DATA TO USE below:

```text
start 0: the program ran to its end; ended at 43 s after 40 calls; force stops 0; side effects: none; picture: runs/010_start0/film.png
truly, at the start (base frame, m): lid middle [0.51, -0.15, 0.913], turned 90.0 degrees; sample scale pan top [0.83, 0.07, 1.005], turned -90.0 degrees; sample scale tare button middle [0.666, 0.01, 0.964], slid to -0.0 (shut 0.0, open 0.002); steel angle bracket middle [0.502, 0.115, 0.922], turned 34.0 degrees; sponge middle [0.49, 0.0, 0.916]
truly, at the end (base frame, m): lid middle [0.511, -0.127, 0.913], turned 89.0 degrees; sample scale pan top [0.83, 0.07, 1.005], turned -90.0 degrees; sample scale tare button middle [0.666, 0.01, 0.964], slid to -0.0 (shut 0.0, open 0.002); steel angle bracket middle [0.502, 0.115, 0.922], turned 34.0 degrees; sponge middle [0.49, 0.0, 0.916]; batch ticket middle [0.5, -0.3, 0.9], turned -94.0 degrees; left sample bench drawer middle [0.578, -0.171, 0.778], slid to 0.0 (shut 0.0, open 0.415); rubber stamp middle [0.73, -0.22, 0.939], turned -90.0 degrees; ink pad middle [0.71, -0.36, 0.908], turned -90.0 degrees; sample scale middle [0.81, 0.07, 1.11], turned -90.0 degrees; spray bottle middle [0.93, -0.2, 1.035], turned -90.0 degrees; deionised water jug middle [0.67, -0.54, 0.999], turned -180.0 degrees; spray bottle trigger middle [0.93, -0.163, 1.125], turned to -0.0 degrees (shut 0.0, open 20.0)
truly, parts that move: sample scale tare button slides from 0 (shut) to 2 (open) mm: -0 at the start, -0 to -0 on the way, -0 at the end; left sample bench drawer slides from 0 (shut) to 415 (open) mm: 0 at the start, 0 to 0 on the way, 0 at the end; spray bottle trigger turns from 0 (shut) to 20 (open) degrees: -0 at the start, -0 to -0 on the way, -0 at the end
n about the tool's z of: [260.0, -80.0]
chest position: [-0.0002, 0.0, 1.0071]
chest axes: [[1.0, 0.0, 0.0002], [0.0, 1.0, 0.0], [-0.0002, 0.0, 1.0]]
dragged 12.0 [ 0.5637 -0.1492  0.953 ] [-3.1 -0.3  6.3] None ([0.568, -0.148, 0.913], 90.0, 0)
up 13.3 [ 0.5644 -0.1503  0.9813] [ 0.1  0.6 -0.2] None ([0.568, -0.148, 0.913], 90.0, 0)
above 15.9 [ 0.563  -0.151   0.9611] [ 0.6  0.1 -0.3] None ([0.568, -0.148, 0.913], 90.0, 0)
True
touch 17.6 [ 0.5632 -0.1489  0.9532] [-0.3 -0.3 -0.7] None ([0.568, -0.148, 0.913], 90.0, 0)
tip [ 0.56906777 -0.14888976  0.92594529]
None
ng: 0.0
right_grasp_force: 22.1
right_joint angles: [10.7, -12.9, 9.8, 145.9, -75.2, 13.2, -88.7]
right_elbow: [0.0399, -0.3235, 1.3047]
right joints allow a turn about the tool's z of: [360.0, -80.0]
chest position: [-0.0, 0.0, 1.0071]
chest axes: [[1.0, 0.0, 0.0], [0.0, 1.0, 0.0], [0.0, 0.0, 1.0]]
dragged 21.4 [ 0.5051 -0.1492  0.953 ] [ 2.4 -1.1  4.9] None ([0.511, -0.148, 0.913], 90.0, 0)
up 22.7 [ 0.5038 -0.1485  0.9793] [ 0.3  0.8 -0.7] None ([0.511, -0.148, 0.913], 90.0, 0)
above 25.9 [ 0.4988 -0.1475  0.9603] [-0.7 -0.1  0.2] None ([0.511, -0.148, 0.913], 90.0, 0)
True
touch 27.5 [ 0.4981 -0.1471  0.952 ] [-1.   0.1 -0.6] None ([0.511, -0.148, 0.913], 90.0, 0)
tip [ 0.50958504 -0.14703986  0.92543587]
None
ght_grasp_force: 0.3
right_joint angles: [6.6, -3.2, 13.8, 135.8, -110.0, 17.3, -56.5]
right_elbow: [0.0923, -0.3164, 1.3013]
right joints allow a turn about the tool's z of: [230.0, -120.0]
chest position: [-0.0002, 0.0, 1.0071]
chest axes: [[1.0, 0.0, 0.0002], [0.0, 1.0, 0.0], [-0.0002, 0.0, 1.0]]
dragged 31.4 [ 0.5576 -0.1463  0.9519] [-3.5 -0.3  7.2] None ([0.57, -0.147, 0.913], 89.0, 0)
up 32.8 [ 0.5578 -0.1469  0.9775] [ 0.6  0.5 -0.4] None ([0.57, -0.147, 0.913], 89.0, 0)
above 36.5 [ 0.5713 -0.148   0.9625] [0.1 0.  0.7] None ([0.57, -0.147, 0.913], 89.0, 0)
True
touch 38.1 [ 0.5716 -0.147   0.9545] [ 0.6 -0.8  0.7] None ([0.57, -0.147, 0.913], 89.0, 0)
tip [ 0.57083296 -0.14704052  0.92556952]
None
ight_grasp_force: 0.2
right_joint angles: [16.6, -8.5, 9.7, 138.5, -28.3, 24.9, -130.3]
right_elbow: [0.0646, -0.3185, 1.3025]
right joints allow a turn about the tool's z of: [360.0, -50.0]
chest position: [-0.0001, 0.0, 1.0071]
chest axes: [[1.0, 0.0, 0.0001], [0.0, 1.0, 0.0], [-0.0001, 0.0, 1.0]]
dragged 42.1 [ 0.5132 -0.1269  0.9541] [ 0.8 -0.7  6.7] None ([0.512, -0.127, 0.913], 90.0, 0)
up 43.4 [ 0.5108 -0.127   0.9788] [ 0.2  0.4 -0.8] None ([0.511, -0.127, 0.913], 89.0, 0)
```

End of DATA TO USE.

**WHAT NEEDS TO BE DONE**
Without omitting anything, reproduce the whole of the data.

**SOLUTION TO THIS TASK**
```text
start 0: the program ran to its end; ended at 43 s after 40 calls; force stops 0; side effects: none; picture: runs/010_start0/film.png
truly, at the start (base frame, m): lid middle [0.51, -0.15, 0.913], turned 90.0 degrees; sample scale pan top [0.83, 0.07, 1.005], turned -90.0 degrees; sample scale tare button middle [0.666, 0.01, 0.964], slid to -0.0 (shut 0.0, open 0.002); steel angle bracket middle [0.502, 0.115, 0.922], turned 34.0 degrees; sponge middle [0.49, 0.0, 0.916]
truly, at the end (base frame, m): lid middle [0.511, -0.127, 0.913], turned 89.0 degrees; sample scale pan top [0.83, 0.07, 1.005], turned -90.0 degrees; sample scale tare button middle [0.666, 0.01, 0.964], slid to -0.0 (shut 0.0, open 0.002); steel angle bracket middle [0.502, 0.115, 0.922], turned 34.0 degrees; sponge middle [0.49, 0.0, 0.916]; batch ticket middle [0.5, -0.3, 0.9], turned -94.0 degrees; left sample bench drawer middle [0.578, -0.171, 0.778], slid to 0.0 (shut 0.0, open 0.415); rubber stamp middle [0.73, -0.22, 0.939], turned -90.0 degrees; ink pad middle [0.71, -0.36, 0.908], turned -90.0 degrees; sample scale middle [0.81, 0.07, 1.11], turned -90.0 degrees; spray bottle middle [0.93, -0.2, 1.035], turned -90.0 degrees; deionised water jug middle [0.67, -0.54, 0.999], turned -180.0 degrees; spray bottle trigger middle [0.93, -0.163, 1.125], turned to -0.0 degrees (shut 0.0, open 20.0)
truly, parts that move: sample scale tare button slides from 0 (shut) to 2 (open) mm: -0 at the start, -0 to -0 on the way, -0 at the end; left sample bench drawer slides from 0 (shut) to 415 (open) mm: 0 at the start, 0 to 0 on the way, 0 at the end; spray bottle trigger turns from 0 (shut) to 20 (open) degrees: -0 at the start, -0 to -0 on the way, -0 at the end
n about the tool's z of: [260.0, -80.0]
chest position: [-0.0002, 0.0, 1.0071]
chest axes: [[1.0, 0.0, 0.0002], [0.0, 1.0, 0.0], [-0.0002, 0.0, 1.0]]
dragged 12.0 [ 0.5637 -0.1492  0.953 ] [-3.1 -0.3  6.3] None ([0.568, -0.148, 0.913], 90.0, 0)
up 13.3 [ 0.5644 -0.1503  0.9813] [ 0.1  0.6 -0.2] None ([0.568, -0.148, 0.913], 90.0, 0)
above 15.9 [ 0.563  -0.151   0.9611] [ 0.6  0.1 -0.3] None ([0.568, -0.148, 0.913], 90.0, 0)
True
touch 17.6 [ 0.5632 -0.1489  0.9532] [-0.3 -0.3 -0.7] None ([0.568, -0.148, 0.913], 90.0, 0)
tip [ 0.56906777 -0.14888976  0.92594529]
None
ng: 0.0
right_grasp_force: 22.1
right_joint angles: [10.7, -12.9, 9.8, 145.9, -75.2, 13.2, -88.7]
right_elbow: [0.0399, -0.3235, 1.3047]
right joints allow a turn about the tool's z of: [360.0, -80.0]
chest position: [-0.0, 0.0, 1.0071]
chest axes: [[1.0, 0.0, 0.0], [0.0, 1.0, 0.0], [0.0, 0.0, 1.0]]
dragged 21.4 [ 0.5051 -0.1492  0.953 ] [ 2.4 -1.1  4.9] None ([0.511, -0.148, 0.913], 90.0, 0)
up 22.7 [ 0.5038 -0.1485  0.9793] [ 0.3  0.8 -0.7] None ([0.511, -0.148, 0.913], 90.0, 0)
above 25.9 [ 0.4988 -0.1475  0.9603] [-0.7 -0.1  0.2] None ([0.511, -0.148, 0.913], 90.0, 0)
True
touch 27.5 [ 0.4981 -0.1471  0.952 ] [-1.   0.1 -0.6] None ([0.511, -0.148, 0.913], 90.0, 0)
tip [ 0.50958504 -0.14703986  0.92543587]
None
ght_grasp_force: 0.3
right_joint angles: [6.6, -3.2, 13.8, 135.8, -110.0, 17.3, -56.5]
right_elbow: [0.0923, -0.3164, 1.3013]
right joints allow a turn about the tool's z of: [230.0, -120.0]
chest position: [-0.0002, 0.0, 1.0071]
chest axes: [[1.0, 0.0, 0.0002], [0.0, 1.0, 0.0], [-0.0002, 0.0, 1.0]]
dragged 31.4 [ 0.5576 -0.1463  0.9519] [-3.5 -0.3  7.2] None ([0.57, -0.147, 0.913], 89.0, 0)
up 32.8 [ 0.5578 -0.1469  0.9775] [ 0.6  0.5 -0.4] None ([0.57, -0.147, 0.913], 89.0, 0)
above 36.5 [ 0.5713 -0.148   0.9625] [0.1 0.  0.7] None ([0.57, -0.147, 0.913], 89.0, 0)
True
touch 38.1 [ 0.5716 -0.147   0.9545] [ 0.6 -0.8  0.7] None ([0.57, -0.147, 0.913], 89.0, 0)
tip [ 0.57083296 -0.14704052  0.92556952]
None
ight_grasp_force: 0.2
right_joint angles: [16.6, -8.5, 9.7, 138.5, -28.3, 24.9, -130.3]
right_elbow: [0.0646, -0.3185, 1.3025]
right joints allow a turn about the tool's z of: [360.0, -50.0]
chest position: [-0.0001, 0.0, 1.0071]
chest axes: [[1.0, 0.0, 0.0001], [0.0, 1.0, 0.0], [-0.0001, 0.0, 1.0]]
dragged 42.1 [ 0.5132 -0.1269  0.9541] [ 0.8 -0.7  6.7] None ([0.512, -0.127, 0.913], 90.0, 0)
up 43.4 [ 0.5108 -0.127   0.9788] [ 0.2  0.4 -0.8] None ([0.511, -0.127, 0.913], 89.0, 0)
```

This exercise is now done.